This year's survey highlights some useful lessons to learn from an unprecedented year. Many trusts expressed support for the way regulation and oversight and bureaucracy was pared back during the pandemic, particularly the first wave to allow trusts to focus their efforts on responding to COVID-19. Yet over time, trusts' sense of whether the regulators related to the pressure they faced at the frontline lessened with slightly less than half of respondents (47%, 21 respondents) agreeing that the regulatory approach taken during the pandemic supported their trust to manage quality and risk.

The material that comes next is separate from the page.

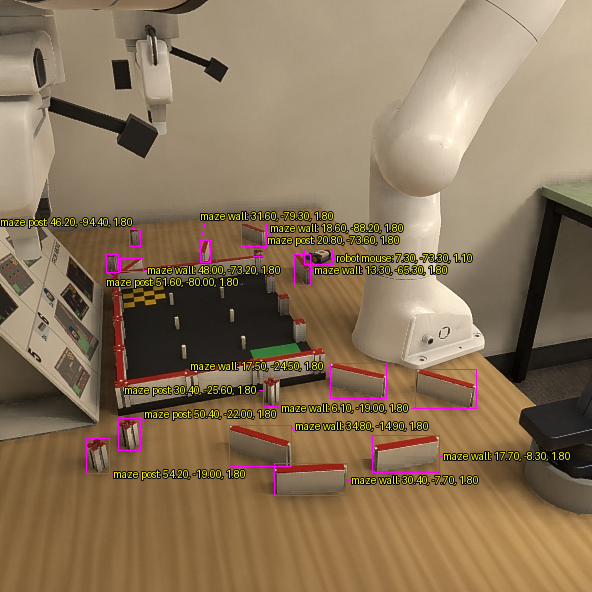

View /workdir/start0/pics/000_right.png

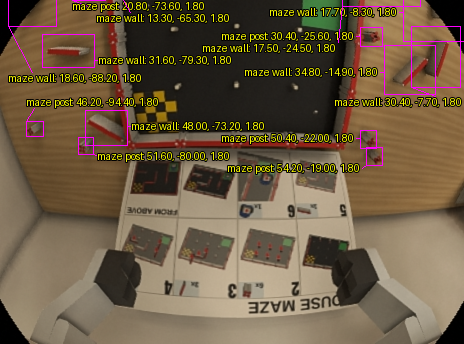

The fact that key elements of regulatory activity designed to provide assurance of the safety and quality of services were unsuited to the context of the operational response to the pandemic raises interesting questions for the future of regulation, which we look forward to working with CQC and NHS England and NHS Improvement and our members to resolve. The emergence of new regulatory models from both CQC and NHS England and NHS Improvement is an opportunity to re-evaluate how regulators interact with the services they seek to assure, and trusts are keen to see a move to a regulatory model which is responsive and proportionate with greater real-time awareness of emerging risks and local plans to manage risk.

While there are clear examples of where COVID-19 has been the catalyst for positive change in the NHS, there is a need to consider how these changes can be safely and appropriately adapted for longer term reform. We would support a leaner, more streamlined approach to the processes described above with learnings from COVID-19 taken forward, however would emphasise the need to robustly evaluate the impact of such changes and ensure longer term transformation is properly resourced and given time to bed in.

The COVID-19 pandemic – and the new White Paper – offer an opportunity to consolidate a new and constructive dialogue between providers and the bodies that regulate them in the interest of improving services and ensuring people receive safe care.